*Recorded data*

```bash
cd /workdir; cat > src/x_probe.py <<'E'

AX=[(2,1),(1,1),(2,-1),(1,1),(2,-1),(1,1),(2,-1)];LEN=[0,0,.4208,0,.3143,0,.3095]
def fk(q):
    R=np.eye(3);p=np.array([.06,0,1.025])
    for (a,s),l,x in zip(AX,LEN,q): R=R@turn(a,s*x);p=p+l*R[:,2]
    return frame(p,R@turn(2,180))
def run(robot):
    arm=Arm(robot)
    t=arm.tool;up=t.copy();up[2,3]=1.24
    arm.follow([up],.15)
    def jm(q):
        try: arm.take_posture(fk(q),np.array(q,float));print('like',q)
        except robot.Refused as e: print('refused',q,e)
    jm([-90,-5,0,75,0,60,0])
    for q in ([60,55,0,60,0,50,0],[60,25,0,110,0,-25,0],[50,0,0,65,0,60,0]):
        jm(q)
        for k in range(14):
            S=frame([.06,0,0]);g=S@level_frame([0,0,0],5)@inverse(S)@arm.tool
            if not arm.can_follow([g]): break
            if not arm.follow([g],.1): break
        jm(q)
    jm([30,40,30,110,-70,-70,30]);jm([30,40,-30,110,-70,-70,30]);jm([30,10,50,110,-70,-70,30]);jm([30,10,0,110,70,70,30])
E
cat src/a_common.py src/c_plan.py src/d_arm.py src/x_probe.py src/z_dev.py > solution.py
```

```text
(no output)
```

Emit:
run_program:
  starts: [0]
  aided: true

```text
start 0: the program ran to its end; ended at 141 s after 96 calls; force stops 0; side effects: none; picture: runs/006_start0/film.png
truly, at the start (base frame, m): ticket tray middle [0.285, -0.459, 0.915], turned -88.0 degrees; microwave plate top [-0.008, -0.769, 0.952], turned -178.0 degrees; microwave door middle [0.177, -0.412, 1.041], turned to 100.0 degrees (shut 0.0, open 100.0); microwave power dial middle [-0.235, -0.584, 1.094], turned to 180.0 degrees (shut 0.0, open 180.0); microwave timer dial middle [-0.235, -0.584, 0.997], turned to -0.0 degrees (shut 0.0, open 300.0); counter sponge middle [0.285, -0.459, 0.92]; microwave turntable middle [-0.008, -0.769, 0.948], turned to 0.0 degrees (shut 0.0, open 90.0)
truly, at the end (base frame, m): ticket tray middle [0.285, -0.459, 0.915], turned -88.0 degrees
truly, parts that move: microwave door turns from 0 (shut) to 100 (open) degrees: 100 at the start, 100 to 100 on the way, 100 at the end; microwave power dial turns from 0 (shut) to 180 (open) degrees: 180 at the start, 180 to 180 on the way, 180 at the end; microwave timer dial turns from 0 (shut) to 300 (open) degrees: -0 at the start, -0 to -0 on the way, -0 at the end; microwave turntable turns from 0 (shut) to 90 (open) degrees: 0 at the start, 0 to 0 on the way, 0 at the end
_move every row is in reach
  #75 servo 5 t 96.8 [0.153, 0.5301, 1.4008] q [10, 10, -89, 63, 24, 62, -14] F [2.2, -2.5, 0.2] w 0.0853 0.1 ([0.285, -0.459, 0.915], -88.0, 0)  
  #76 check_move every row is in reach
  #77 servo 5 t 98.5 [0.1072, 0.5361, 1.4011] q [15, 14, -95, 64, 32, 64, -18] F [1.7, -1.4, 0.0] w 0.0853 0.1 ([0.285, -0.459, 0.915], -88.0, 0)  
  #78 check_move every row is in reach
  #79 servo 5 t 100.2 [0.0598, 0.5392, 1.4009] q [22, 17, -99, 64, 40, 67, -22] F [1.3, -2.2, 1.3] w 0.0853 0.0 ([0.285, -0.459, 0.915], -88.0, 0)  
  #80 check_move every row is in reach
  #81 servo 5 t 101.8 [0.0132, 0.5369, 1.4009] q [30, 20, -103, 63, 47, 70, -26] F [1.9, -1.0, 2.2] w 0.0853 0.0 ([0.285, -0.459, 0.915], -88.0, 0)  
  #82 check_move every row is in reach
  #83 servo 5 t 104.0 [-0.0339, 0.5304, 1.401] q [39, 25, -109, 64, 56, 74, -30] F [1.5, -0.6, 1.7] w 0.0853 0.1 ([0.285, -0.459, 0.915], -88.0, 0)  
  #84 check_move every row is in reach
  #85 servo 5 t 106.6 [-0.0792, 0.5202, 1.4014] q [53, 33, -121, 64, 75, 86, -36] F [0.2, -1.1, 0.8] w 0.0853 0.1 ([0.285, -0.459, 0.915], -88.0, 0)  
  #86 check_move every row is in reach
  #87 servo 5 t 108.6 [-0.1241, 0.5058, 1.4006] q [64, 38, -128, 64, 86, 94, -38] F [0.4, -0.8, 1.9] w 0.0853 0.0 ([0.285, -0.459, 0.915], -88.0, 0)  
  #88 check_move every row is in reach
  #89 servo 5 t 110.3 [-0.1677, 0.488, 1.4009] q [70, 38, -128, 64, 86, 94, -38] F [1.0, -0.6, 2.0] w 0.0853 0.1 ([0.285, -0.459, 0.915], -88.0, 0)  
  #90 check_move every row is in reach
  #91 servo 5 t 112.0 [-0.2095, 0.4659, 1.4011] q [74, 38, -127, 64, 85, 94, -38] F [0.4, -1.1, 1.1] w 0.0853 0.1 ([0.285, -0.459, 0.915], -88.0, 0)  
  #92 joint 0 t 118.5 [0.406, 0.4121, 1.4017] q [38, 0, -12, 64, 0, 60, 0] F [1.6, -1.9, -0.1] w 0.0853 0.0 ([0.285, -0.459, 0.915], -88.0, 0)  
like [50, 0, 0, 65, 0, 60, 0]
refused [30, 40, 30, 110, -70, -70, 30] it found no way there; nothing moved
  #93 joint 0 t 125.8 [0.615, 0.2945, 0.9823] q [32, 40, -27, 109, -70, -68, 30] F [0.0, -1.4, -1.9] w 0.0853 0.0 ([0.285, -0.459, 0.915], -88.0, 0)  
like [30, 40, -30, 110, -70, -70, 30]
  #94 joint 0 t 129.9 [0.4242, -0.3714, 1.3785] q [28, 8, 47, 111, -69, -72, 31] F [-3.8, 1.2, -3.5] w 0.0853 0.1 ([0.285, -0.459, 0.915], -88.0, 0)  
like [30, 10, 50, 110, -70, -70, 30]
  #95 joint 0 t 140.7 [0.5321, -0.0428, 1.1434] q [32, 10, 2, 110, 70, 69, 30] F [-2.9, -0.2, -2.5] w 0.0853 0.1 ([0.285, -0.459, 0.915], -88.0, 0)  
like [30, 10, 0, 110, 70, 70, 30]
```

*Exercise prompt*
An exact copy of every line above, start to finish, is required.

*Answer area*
```bash
cd /workdir; cat > src/x_probe.py <<'E'

AX=[(2,1),(1,1),(2,-1),(1,1),(2,-1),(1,1),(2,-1)];LEN=[0,0,.4208,0,.3143,0,.3095]
def fk(q):
    R=np.eye(3);p=np.array([.06,0,1.025])
    for (a,s),l,x in zip(AX,LEN,q): R=R@turn(a,s*x);p=p+l*R[:,2]
    return frame(p,R@turn(2,180))
def run(robot):
    arm=Arm(robot)
    t=arm.tool;up=t.copy();up[2,3]=1.24
    arm.follow([up],.15)
    def jm(q):
        try: arm.take_posture(fk(q),np.array(q,float));print('like',q)
        except robot.Refused as e: print('refused',q,e)
    jm([-90,-5,0,75,0,60,0])
    for q in ([60,55,0,60,0,50,0],[60,25,0,110,0,-25,0],[50,0,0,65,0,60,0]):
        jm(q)
        for k in range(14):
            S=frame([.06,0,0]);g=S@level_frame([0,0,0],5)@inverse(S)@arm.tool
            if not arm.can_follow([g]): break
            if not arm.follow([g],.1): break
        jm(q)
    jm([30,40,30,110,-70,-70,30]);jm([30,40,-30,110,-70,-70,30]);jm([30,10,50,110,-70,-70,30]);jm([30,10,0,110,70,70,30])
E
cat src/a_common.py src/c_plan.py src/d_arm.py src/x_probe.py src/z_dev.py > solution.py
```

```text
(no output)
```

Emit:
run_program:
  starts: [0]
  aided: true

```text
start 0: the program ran to its end; ended at 141 s after 96 calls; force stops 0; side effects: none; picture: runs/006_start0/film.png
truly, at the start (base frame, m): ticket tray middle [0.285, -0.459, 0.915], turned -88.0 degrees; microwave plate top [-0.008, -0.769, 0.952], turned -178.0 degrees; microwave door middle [0.177, -0.412, 1.041], turned to 100.0 degrees (shut 0.0, open 100.0); microwave power dial middle [-0.235, -0.584, 1.094], turned to 180.0 degrees (shut 0.0, open 180.0); microwave timer dial middle [-0.235, -0.584, 0.997], turned to -0.0 degrees (shut 0.0, open 300.0); counter sponge middle [0.285, -0.459, 0.92]; microwave turntable middle [-0.008, -0.769, 0.948], turned to 0.0 degrees (shut 0.0, open 90.0)
truly, at the end (base frame, m): ticket tray middle [0.285, -0.459, 0.915], turned -88.0 degrees
truly, parts that move: microwave door turns from 0 (shut) to 100 (open) degrees: 100 at the start, 100 to 100 on the way, 100 at the end; microwave power dial turns from 0 (shut) to 180 (open) degrees: 180 at the start, 180 to 180 on the way, 180 at the end; microwave timer dial turns from 0 (shut) to 300 (open) degrees: -0 at the start, -0 to -0 on the way, -0 at the end; microwave turntable turns from 0 (shut) to 90 (open) degrees: 0 at the start, 0 to 0 on the way, 0 at the end
_move every row is in reach
  #75 servo 5 t 96.8 [0.153, 0.5301, 1.4008] q [10, 10, -89, 63, 24, 62, -14] F [2.2, -2.5, 0.2] w 0.0853 0.1 ([0.285, -0.459, 0.915], -88.0, 0)  
  #76 check_move every row is in reach
  #77 servo 5 t 98.5 [0.1072, 0.5361, 1.4011] q [15, 14, -95, 64, 32, 64, -18] F [1.7, -1.4, 0.0] w 0.0853 0.1 ([0.285, -0.459, 0.915], -88.0, 0)  
  #78 check_move every row is in reach
  #79 servo 5 t 100.2 [0.0598, 0.5392, 1.4009] q [22, 17, -99, 64, 40, 67, -22] F [1.3, -2.2, 1.3] w 0.0853 0.0 ([0.285, -0.459, 0.915], -88.0, 0)  
  #80 check_move every row is in reach
  #81 servo 5 t 101.8 [0.0132, 0.5369, 1.4009] q [30, 20, -103, 63, 47, 70, -26] F [1.9, -1.0, 2.2] w 0.0853 0.0 ([0.285, -0.459, 0.915], -88.0, 0)  
  #82 check_move every row is in reach
  #83 servo 5 t 104.0 [-0.0339, 0.5304, 1.401] q [39, 25, -109, 64, 56, 74, -30] F [1.5, -0.6, 1.7] w 0.0853 0.1 ([0.285, -0.459, 0.915], -88.0, 0)  
  #84 check_move every row is in reach
  #85 servo 5 t 106.6 [-0.0792, 0.5202, 1.4014] q [53, 33, -121, 64, 75, 86, -36] F [0.2, -1.1, 0.8] w 0.0853 0.1 ([0.285, -0.459, 0.915], -88.0, 0)  
  #86 check_move every row is in reach
  #87 servo 5 t 108.6 [-0.1241, 0.5058, 1.4006] q [64, 38, -128, 64, 86, 94, -38] F [0.4, -0.8, 1.9] w 0.0853 0.0 ([0.285, -0.459, 0.915], -88.0, 0)  
  #88 check_move every row is in reach
  #89 servo 5 t 110.3 [-0.1677, 0.488, 1.4009] q [70, 38, -128, 64, 86, 94, -38] F [1.0, -0.6, 2.0] w 0.0853 0.1 ([0.285, -0.459, 0.915], -88.0, 0)  
  #90 check_move every row is in reach
  #91 servo 5 t 112.0 [-0.2095, 0.4659, 1.4011] q [74, 38, -127, 64, 85, 94, -38] F [0.4, -1.1, 1.1] w 0.0853 0.1 ([0.285, -0.459, 0.915], -88.0, 0)  
  #92 joint 0 t 118.5 [0.406, 0.4121, 1.4017] q [38, 0, -12, 64, 0, 60, 0] F [1.6, -1.9, -0.1] w 0.0853 0.0 ([0.285, -0.459, 0.915], -88.0, 0)  
like [50, 0, 0, 65, 0, 60, 0]
refused [30, 40, 30, 110, -70, -70, 30] it found no way there; nothing moved
  #93 joint 0 t 125.8 [0.615, 0.2945, 0.9823] q [32, 40, -27, 109, -70, -68, 30] F [0.0, -1.4, -1.9] w 0.0853 0.0 ([0.285, -0.459, 0.915], -88.0, 0)  
like [30, 40, -30, 110, -70, -70, 30]
  #94 joint 0 t 129.9 [0.4242, -0.3714, 1.3785] q [28, 8, 47, 111, -69, -72, 31] F [-3.8, 1.2, -3.5] w 0.0853 0.1 ([0.285, -0.459, 0.915], -88.0, 0)  
like [30, 10, 50, 110, -70, -70, 30]
  #95 joint 0 t 140.7 [0.5321, -0.0428, 1.1434] q [32, 10, 2, 110, 70, 69, 30] F [-2.9, -0.2, -2.5] w 0.0853 0.1 ([0.285, -0.459, 0.915], -88.0, 0)  
like [30, 10, 0, 110, 70, 70, 30]
```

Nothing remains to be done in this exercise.